When you experience a freeze response, it might feel like this:
- Feeling stuck in some part of body
- Feeling cold/frozen, numb, pale skin
- Sense of stiffness, heaviness
- Holding breath/restricted breathing
- Sense of dread, heart pounding
- Decreased heart rate (can sometimes increase)
- Turned towards the threat
(From Trauma Recovery.com)
Should we avoid dating after divorce?
I have so many wonderful guy friends who supported me after my divorce and I went on lots of fun, incredible dates with other kind, sweet men.
For me, spending time with other men was very healing. I’ve always believed there are many amazing guys out there — I didn’t want to get into the man-hating mindset that some women fall into after a failed marriage.
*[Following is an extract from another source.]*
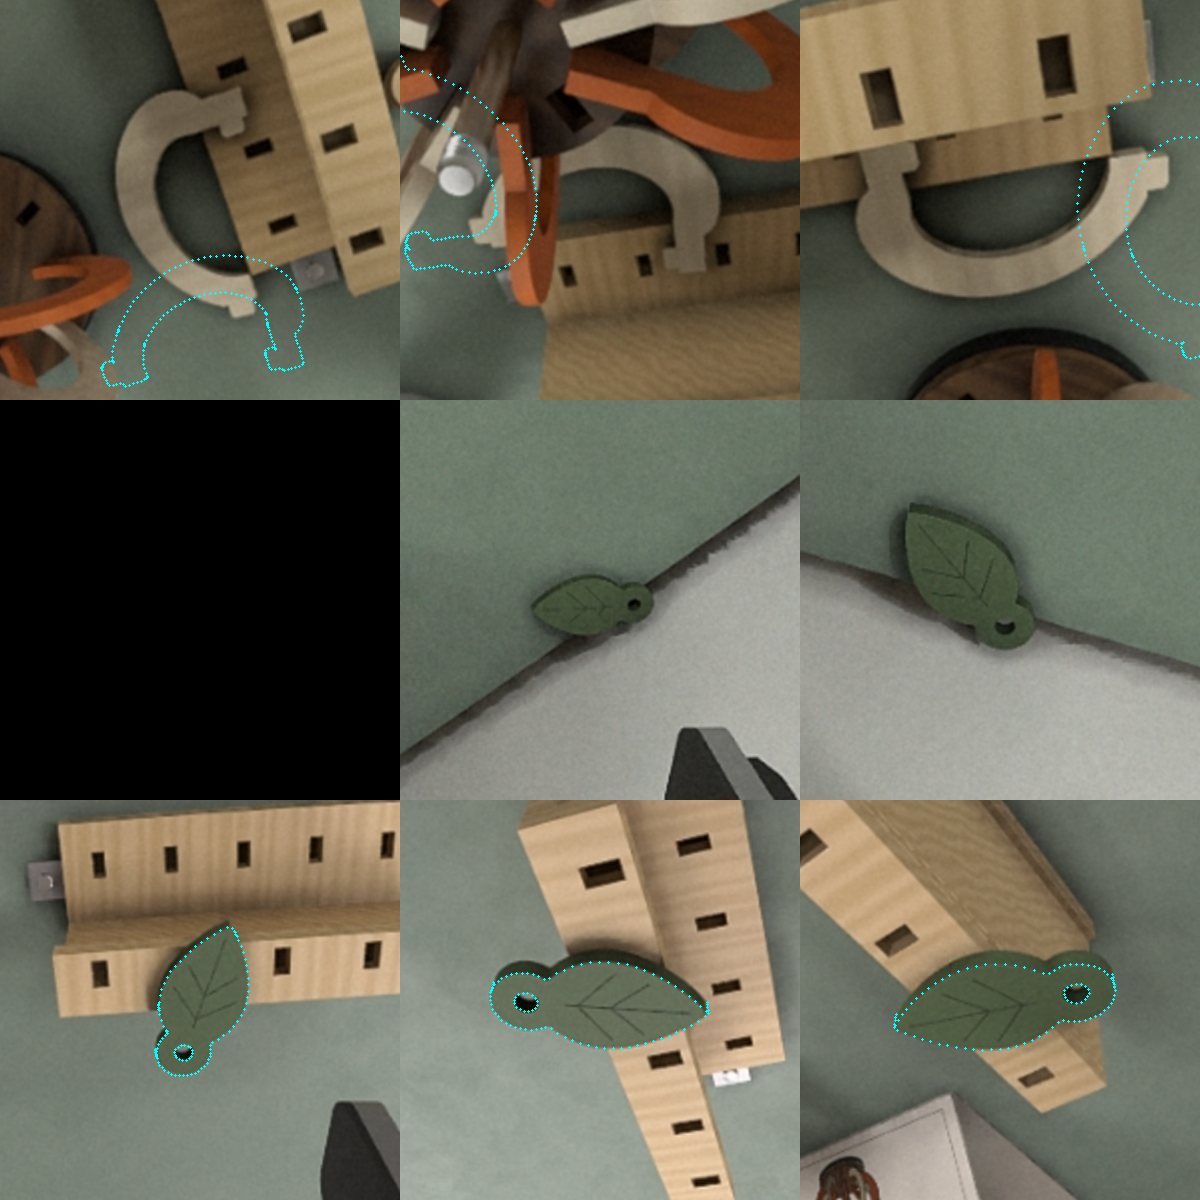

Dating after divorce can also be fantastic for learning about yourself. A lot of people insist you wait a year, or a set length of time but I don’t think there’s a timeline that’s right for everyone.
For me, dating straight away was mostly a positive experience. I learnt a lot about myself, I noticed a pattern of relationships that needed to change, and I discovered what I needed to do to heal.
If I went back and did it again, I would do the same but I would protect myself a little more.
- I would learn more about new men in a group situation or meet up in public places.
- I’d have a friend on standby in case a situation went bad.
- I’d protect my physical boundaries more until I knew I was confident enough to boldly say no without freezing.
After divorce, we can be vulnerable — men and women! We need to protect our boundaries just that little bit more.